Maybe some savior will come along and make Gnus fetch RSS feeds in the background, using a process filter. I assume, without looking, that retro-fitting this into Gnus would be very hard. For new Emacs code, though, this is the way to go; you can set things up so that most mode-specific operations report “working…” back to the user when background operations are happening — while still letting the user switch buffers and work on other things. For instance, nowadays vc-annotate works this way, which is very nice, since annotate is fairly slow in most version control systems.

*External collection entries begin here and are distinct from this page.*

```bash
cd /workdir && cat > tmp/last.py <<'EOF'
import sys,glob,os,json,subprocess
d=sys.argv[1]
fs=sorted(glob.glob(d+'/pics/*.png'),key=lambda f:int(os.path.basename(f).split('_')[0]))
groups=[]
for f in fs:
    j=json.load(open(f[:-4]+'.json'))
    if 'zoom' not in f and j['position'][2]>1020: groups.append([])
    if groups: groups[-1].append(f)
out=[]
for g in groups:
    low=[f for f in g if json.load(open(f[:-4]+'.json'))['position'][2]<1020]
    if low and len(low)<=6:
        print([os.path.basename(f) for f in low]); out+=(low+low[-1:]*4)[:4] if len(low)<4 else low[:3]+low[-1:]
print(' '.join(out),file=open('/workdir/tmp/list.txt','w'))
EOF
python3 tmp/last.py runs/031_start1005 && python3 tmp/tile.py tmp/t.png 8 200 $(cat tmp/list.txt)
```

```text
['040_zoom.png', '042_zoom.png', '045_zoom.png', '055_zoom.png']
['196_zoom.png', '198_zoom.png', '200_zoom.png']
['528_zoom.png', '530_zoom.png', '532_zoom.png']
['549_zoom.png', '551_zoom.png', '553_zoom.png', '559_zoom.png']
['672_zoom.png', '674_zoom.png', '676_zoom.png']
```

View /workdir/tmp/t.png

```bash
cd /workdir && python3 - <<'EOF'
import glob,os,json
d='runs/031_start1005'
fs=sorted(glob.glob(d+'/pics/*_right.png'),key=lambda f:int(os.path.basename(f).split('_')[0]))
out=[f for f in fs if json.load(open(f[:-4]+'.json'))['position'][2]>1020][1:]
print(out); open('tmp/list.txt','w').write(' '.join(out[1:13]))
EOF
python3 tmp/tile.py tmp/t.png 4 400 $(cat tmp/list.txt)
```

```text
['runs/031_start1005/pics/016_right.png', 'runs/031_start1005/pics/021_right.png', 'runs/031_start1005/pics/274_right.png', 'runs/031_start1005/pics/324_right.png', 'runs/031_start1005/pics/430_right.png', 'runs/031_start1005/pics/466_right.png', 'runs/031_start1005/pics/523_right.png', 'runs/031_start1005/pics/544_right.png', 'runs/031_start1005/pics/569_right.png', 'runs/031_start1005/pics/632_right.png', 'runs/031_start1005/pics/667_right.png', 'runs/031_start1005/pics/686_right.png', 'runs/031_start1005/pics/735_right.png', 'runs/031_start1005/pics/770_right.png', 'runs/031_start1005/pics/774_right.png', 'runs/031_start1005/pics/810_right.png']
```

Even better would be to make Emacs capable of multi-threading. Most people arrive at this idea eventually. Unfortunately, I think it is just not possible; partly due to bad language choices: dynamic scope is very handy, but having only dynamic scope is terrible; but also partly due to consequent design choices for the rest of Emacs: buffers are big global objects, maintaining compatibility for the enormous body of existing lisp is crucial, and auditing even the built-in body of elisp is, in difficulty, somewhere between daunting and impossible.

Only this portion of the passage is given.